We are busy sourcing, acquiring, performance managing, leadership developing, and workplace disruption wrangling. Forward-thinking HR and business leaders know to keep one eye (if not both) on the future. 

Technological, economic and competitive developments can run us over if we are not planning for it. If we can identify opportunities early and harness them strategically, organizations can ultimately leap forward competitively. 

While reading these hot trends imagine for a moment that you can do anything with it. You have the ability reimagine, re-engineer, or create anything you want. What would your business, department or role look like if you could harness any new technology development or workforce trend? What could you accomplish? 

Our purpose of sharing this special report is to not only report on five hot HR strategy trends but to inspire you to reimagine, harness change and achieve more. 

The sky is the limit. 

Open this gift, jump in and go for it!

Top HR Strategy Trends

“It takes real planning to organize this kind of chaos.” Mel Odom

Our first stop in our journey of exploring trends is with the Deloitte Human Capital Trends 2015 study. This study was provided to us by our friends from Oracle. After surveying and interviewing more than 3,300 business and HR leaders from 106 countries, the findings of this study are very interesting.

"Imagine with all your mind. Believe with all your heart. Achieve with all your might."

1) Culture and Engagement

Workplace culture and engagement persists as a common focus year after year. According to Deloitte” Human Capital Trends 2016 study, “culture and engagement was rated the most important issue overall.”

“You won’t get anything unless you have the vision to imagine it.” John Lennon

Maintaining employee engagement continues to be a challenge especially after the onset of the great recession in 2008 and 2009. The need to understand and leverage workplace culture and engagement remains to be a top strategic focus.

Here is why.

Aon Hewitt’s 2014 Engagement Report found:


  • Organizations in the top quartile for engagement (where more than 7 in 10 employees are engaged) saw a 4% increase in sales growth compared to an average company. By contrast, bottom quartile engagement companies were down 1%.


  • Operating margin was also affected; top quartile companies saw 2% increase, versus a 3% decrease for bottom quartile companies.


  • As for total shareholder return, top quartile companies saw a 4% increase, while bottom quartiles were down 8% compared to average companies.

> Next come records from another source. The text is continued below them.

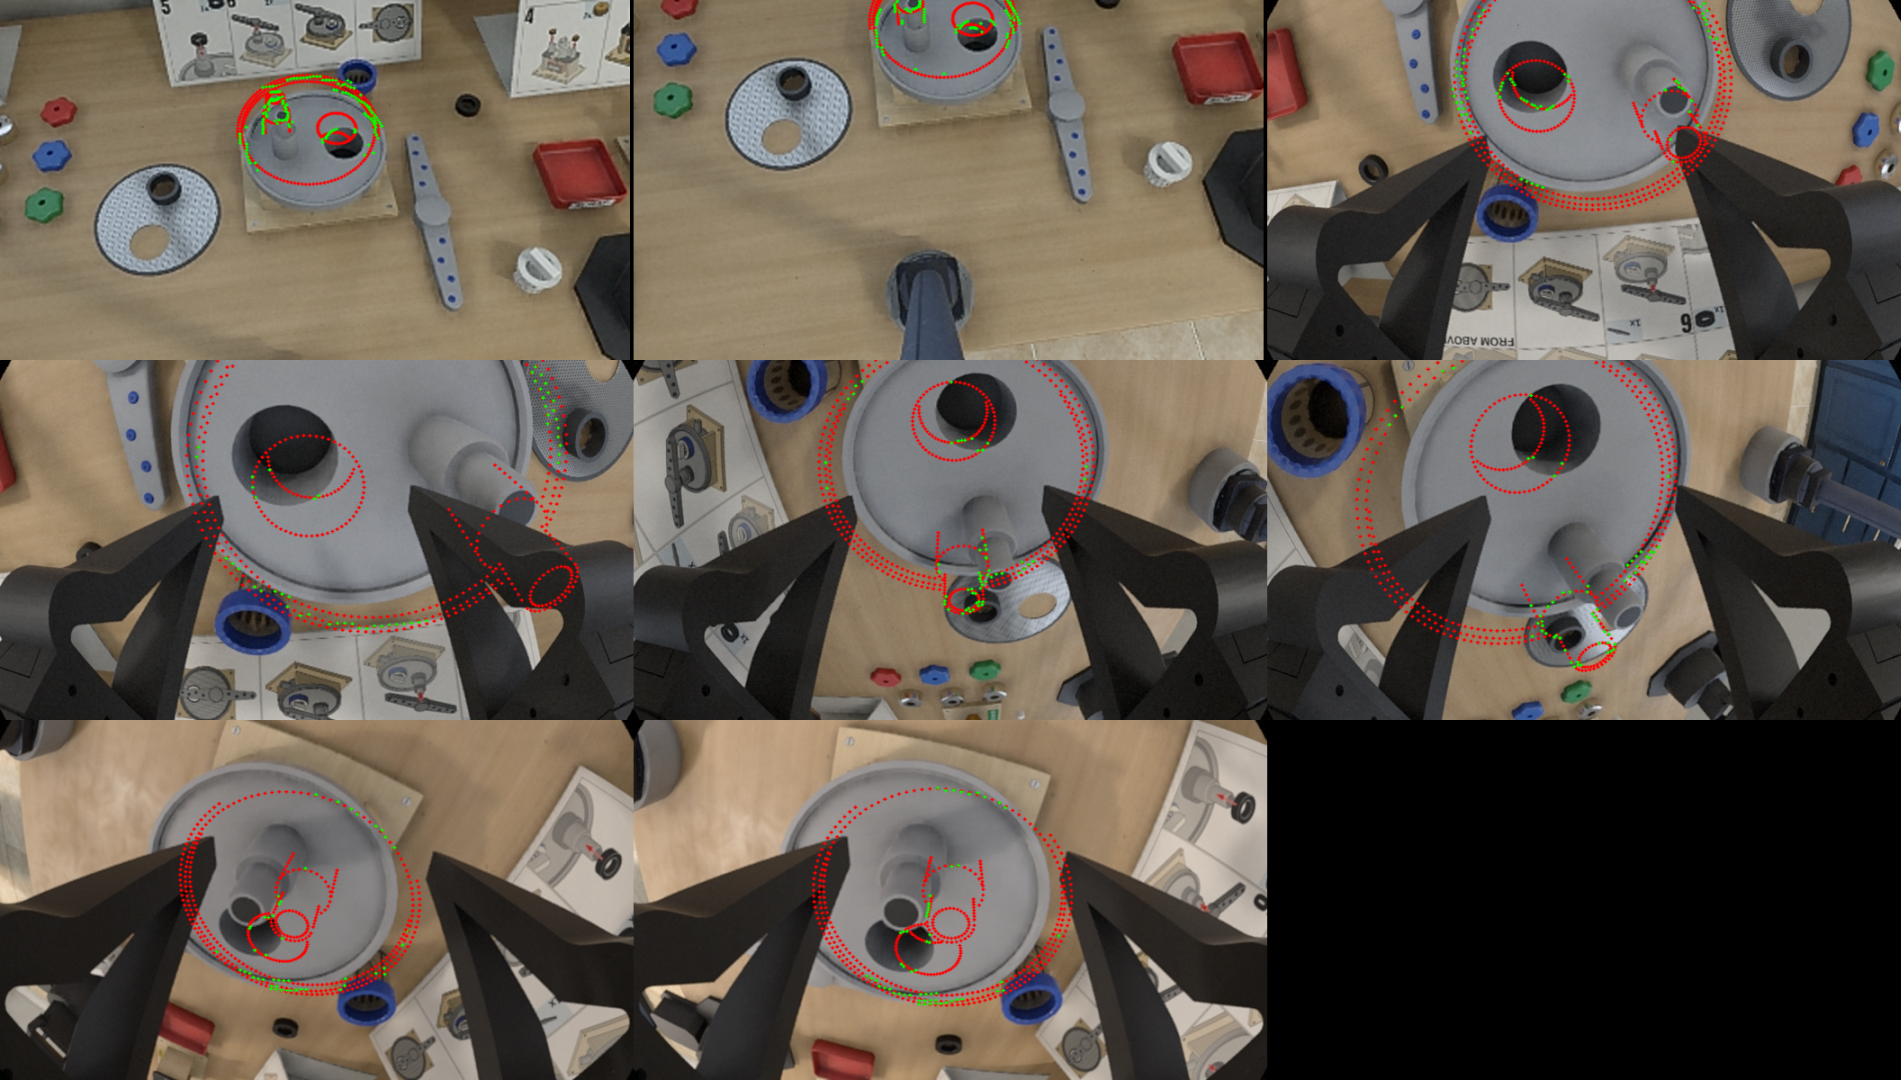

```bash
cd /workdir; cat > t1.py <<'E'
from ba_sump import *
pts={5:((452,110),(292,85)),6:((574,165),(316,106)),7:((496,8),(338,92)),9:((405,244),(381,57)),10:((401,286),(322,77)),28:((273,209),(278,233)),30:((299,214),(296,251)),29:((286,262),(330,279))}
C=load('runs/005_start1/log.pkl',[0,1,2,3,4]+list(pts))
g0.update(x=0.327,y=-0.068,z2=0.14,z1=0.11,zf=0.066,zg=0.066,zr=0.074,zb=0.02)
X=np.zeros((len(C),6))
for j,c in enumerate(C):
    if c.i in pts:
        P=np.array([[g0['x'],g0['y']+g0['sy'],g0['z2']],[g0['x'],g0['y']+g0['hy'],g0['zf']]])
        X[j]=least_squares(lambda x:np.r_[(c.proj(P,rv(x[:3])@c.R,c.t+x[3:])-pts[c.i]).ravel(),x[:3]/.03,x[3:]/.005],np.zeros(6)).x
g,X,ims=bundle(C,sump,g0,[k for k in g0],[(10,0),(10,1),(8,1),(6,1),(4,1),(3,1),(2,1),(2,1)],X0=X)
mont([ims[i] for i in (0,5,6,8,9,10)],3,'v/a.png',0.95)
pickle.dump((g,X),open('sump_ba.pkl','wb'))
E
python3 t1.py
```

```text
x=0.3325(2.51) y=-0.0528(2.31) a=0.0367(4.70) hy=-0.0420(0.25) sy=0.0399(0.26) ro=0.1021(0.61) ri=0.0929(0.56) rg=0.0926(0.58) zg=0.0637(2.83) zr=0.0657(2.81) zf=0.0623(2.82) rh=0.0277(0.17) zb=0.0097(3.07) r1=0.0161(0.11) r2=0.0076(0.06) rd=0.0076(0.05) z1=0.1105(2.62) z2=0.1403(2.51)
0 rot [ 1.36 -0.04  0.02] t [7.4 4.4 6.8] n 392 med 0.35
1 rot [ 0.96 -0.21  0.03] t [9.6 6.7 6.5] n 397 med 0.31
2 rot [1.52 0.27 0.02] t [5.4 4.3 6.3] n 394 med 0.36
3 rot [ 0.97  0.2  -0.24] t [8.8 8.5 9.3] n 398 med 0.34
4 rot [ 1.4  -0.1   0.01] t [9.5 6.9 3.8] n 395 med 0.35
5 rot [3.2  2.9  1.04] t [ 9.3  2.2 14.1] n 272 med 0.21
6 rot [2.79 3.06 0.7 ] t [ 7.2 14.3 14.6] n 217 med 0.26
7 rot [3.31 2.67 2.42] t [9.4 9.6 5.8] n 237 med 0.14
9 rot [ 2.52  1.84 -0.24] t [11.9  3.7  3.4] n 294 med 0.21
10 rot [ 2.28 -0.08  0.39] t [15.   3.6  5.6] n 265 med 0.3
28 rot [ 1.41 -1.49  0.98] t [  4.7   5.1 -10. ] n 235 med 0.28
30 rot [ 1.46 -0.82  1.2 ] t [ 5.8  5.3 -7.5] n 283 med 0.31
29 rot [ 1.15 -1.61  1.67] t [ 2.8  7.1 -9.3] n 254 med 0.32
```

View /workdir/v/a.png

These statistics leave us with one question.

If executives recognize employee engagement as one of the top business results drivers why does it continue to be a challenge?

Research indicates there are numerous barriers to effective employee engagement. A lack of formal engagement programs with goals and accountability, global multicultural communication barriers, multigenerational communication barriers, and leadership with only top-down or dysfunctional mindsets are chief barriers.

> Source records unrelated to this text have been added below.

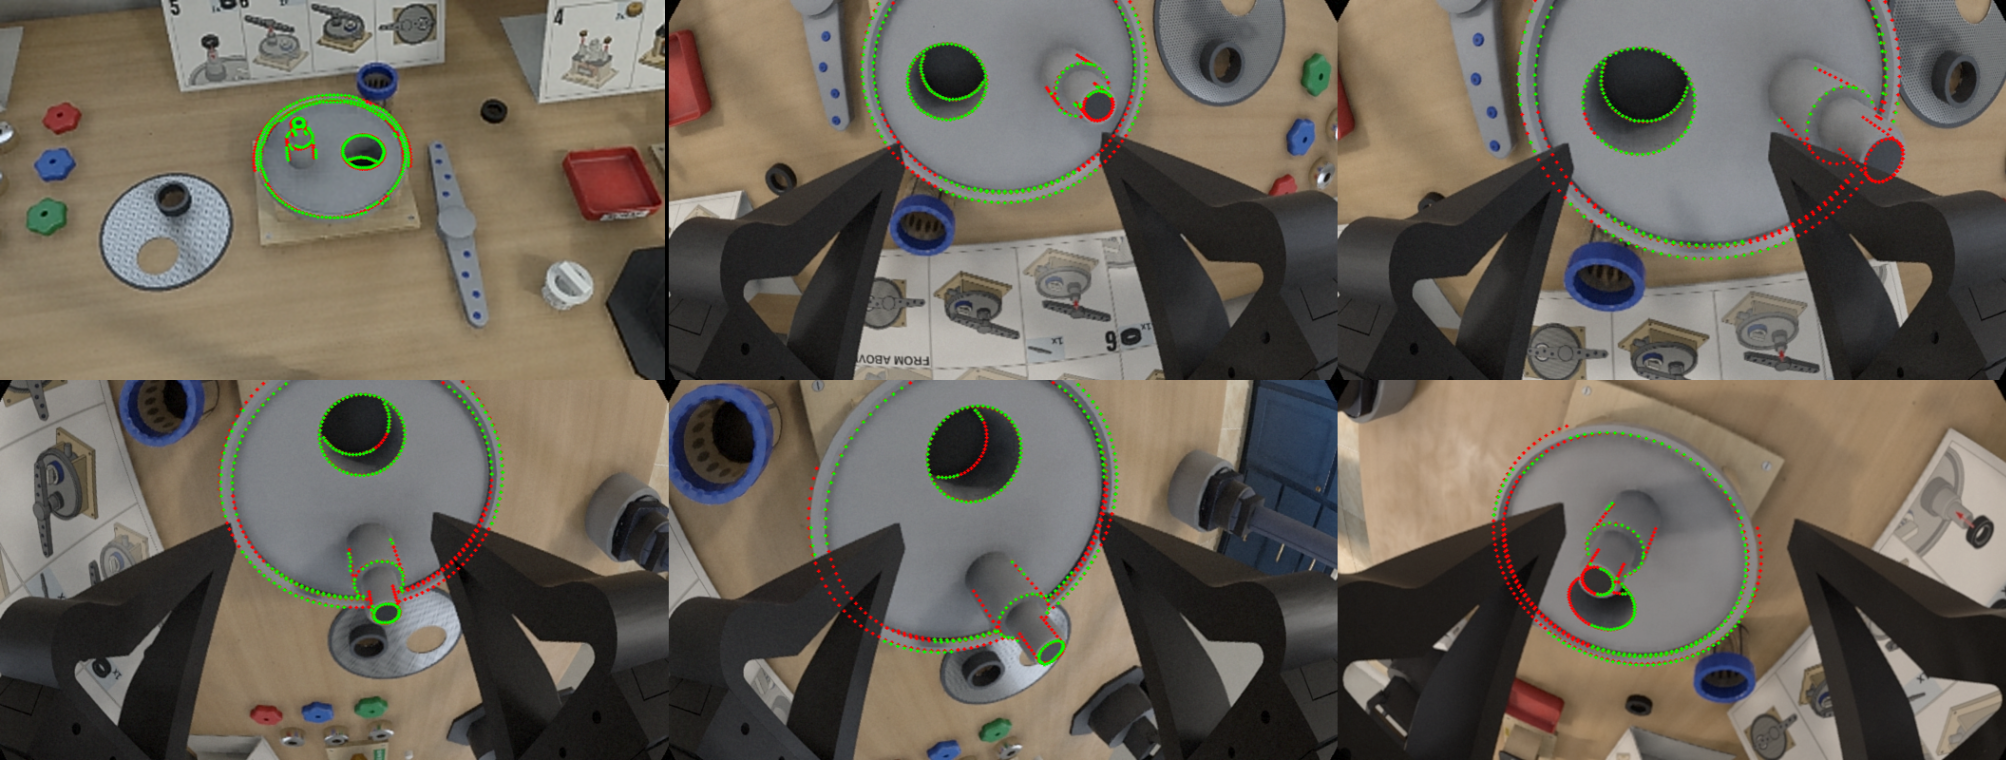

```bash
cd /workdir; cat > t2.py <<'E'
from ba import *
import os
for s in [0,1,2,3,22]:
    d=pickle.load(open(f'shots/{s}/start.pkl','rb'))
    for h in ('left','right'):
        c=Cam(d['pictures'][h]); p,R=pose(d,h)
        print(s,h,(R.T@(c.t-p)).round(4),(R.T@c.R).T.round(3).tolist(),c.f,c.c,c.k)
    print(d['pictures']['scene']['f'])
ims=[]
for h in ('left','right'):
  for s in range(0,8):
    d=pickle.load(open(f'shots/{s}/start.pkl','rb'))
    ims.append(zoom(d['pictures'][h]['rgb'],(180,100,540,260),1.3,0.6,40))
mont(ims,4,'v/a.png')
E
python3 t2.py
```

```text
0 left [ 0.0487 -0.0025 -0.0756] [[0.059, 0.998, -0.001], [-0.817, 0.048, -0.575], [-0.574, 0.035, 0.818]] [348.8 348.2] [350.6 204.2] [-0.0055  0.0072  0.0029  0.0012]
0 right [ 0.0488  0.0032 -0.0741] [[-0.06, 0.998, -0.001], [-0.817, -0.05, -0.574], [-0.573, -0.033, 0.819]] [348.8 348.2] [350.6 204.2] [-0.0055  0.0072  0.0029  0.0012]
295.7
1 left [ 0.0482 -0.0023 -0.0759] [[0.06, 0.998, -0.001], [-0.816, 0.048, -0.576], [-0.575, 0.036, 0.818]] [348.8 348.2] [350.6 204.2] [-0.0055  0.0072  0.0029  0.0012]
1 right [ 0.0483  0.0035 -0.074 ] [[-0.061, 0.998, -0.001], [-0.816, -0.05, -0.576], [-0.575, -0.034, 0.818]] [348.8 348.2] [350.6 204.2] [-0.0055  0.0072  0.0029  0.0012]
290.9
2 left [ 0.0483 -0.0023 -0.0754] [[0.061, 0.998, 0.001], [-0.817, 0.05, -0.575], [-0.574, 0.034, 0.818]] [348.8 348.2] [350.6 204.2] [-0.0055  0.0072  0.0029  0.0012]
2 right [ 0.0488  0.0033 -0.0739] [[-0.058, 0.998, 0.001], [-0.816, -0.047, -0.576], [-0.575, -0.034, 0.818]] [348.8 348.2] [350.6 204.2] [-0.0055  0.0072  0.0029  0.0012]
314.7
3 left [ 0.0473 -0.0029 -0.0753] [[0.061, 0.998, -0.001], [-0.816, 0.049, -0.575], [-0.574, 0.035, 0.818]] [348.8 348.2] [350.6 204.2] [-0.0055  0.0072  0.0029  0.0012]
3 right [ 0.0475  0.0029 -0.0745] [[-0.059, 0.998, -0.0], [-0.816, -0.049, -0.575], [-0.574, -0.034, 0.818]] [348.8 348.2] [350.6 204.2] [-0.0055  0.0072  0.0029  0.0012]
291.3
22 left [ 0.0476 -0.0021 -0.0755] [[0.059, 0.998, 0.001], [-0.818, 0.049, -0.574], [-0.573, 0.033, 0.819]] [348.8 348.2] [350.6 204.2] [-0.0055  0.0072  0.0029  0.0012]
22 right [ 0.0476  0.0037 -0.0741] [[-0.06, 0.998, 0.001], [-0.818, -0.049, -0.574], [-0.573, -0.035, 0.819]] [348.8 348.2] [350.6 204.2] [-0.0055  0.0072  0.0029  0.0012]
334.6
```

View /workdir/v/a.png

The hero of the day will be leadership who can address those challenges and ultimately leverage employee engagement to achieve objectives.

2) Reinventing HR

“Opportunities don’t happen. You create them.” Chris Grosser

A common theme that is increasing in popularity is need to reinvent (or re-skill) HR. Businesses have found critical importance in having a HR function rise above just having a compliance role and muddling by. CEO's seeking to achieve a competitive advantage in a new economy require HR to
deliver value at a rapid pace.

However, according to the Deloitte Human Capital Trends 2015 study, “While CEO’s and top business leaders rate talent as a key priority, only 5 percent of survey respondents rate their organization’s HR performance as excellent.

This year, HR’s self-assessment showed virtually no improvement over last year’s.”

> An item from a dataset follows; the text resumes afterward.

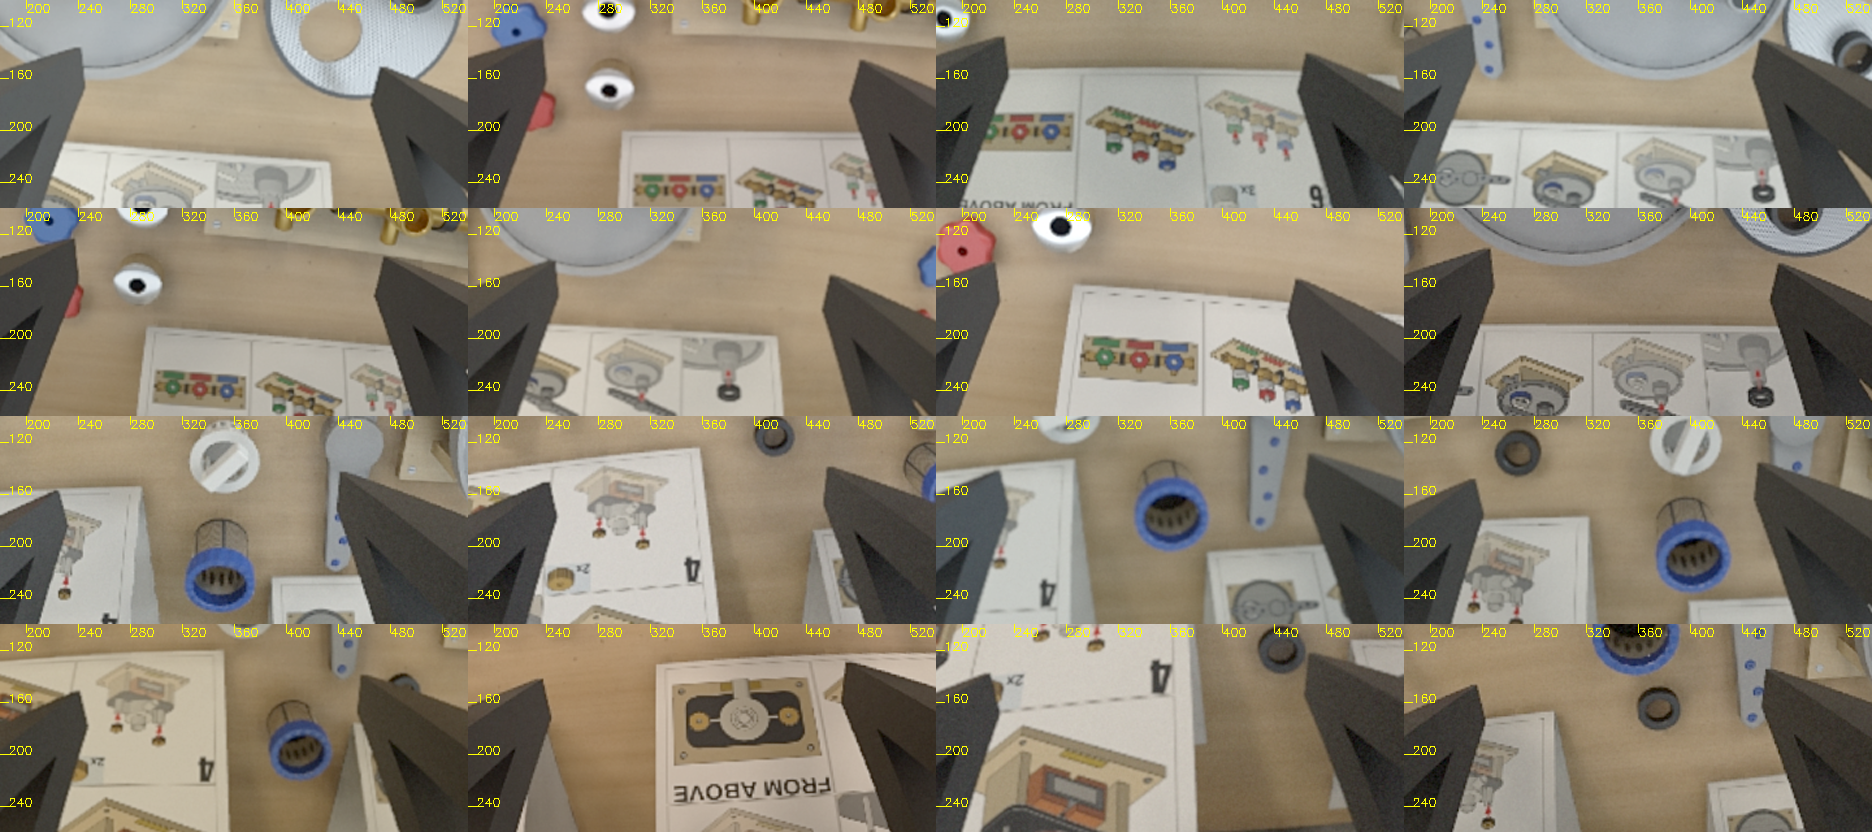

HR capabilities on high demand include being agile, business integrated, data-driven and effectively skilled in attracting, retaining and development talent.

To get started three areas to look at are the function’s structure design (consultant model with smart service delivery a priority), infrastructure (optimized systems and processes) and developed
talent (invest in HR skills development).

There is a golden opportunity for Human Resources leaders that can assess and reinvent the function to rise to the plate of business demand.

3) The Gig Economy

“All our dreams can come true if we have the courage to pursue them.” Walt Disney

The invisible workforce is fueled by a rising “gig” or “on demand” economy. The gig economy is an outcome of gig the great recession leaving us with fewer corporate jobs and many long term unemployed. While traditional jobs are fewer, many have become entrepreneurs in their own right creating opportunity until something else comes along.

This trend is showing strong growth. According to a new study by MBO Partners and Emergent Research there are 30.2 million independent workers in the U.S. economy. That number is expected to rise to $40 million by 2019.

Studies indicate that those that are independent workers are enjoying their autonomy and flexibility. The MBO Partners research reports “63% rate their satisfaction as very high (8-10 on a 10-point scale), another 19% say they are satisfied (7 on a 10- point scale) and 1 in 5 actually assign a top score of 10.”

It makes perfect sense to use the services of an independent contractor. Companies rely on the contingent worker to deal with temporary influxes of business volume, address specific projects that have a start and stop point and so on. It can enable companies to be agile in an otherwise uncertain economic reality.

However, HR professionals or business leaders should pay real close attention to regulatory requirements regarding the independent contractor.

The Department of Labor has increased its scrutiny on the independent contractor relationship exponentially.

4) Cognitive Technologies

Another key trend to keep on eye on if not learn how to embrace is the use of cognitive technologies (or artificial intelligence). According to the Deloitte Human Capital Trends 2016 study, “The increasing power of computers and software to perform cognitive tasks is challenging organizations to rethink the design of work and the capabilities their employees need to succeed.”

Examples of how the technology is impacting the world of work include:

  • Amazon is increasingly using robots which is redesigned the warehouse worker job.
  • Dominos introduced the ability for customers to place orders by voice through its mobile app.
  • Associated Press (AP) has implemented natural language generation software that automatically writes corporate earnings stories.
Google has been working on the development of driver less cars. The commercialization of the product has happened yet, but can you imagine what that means for taxicab companies?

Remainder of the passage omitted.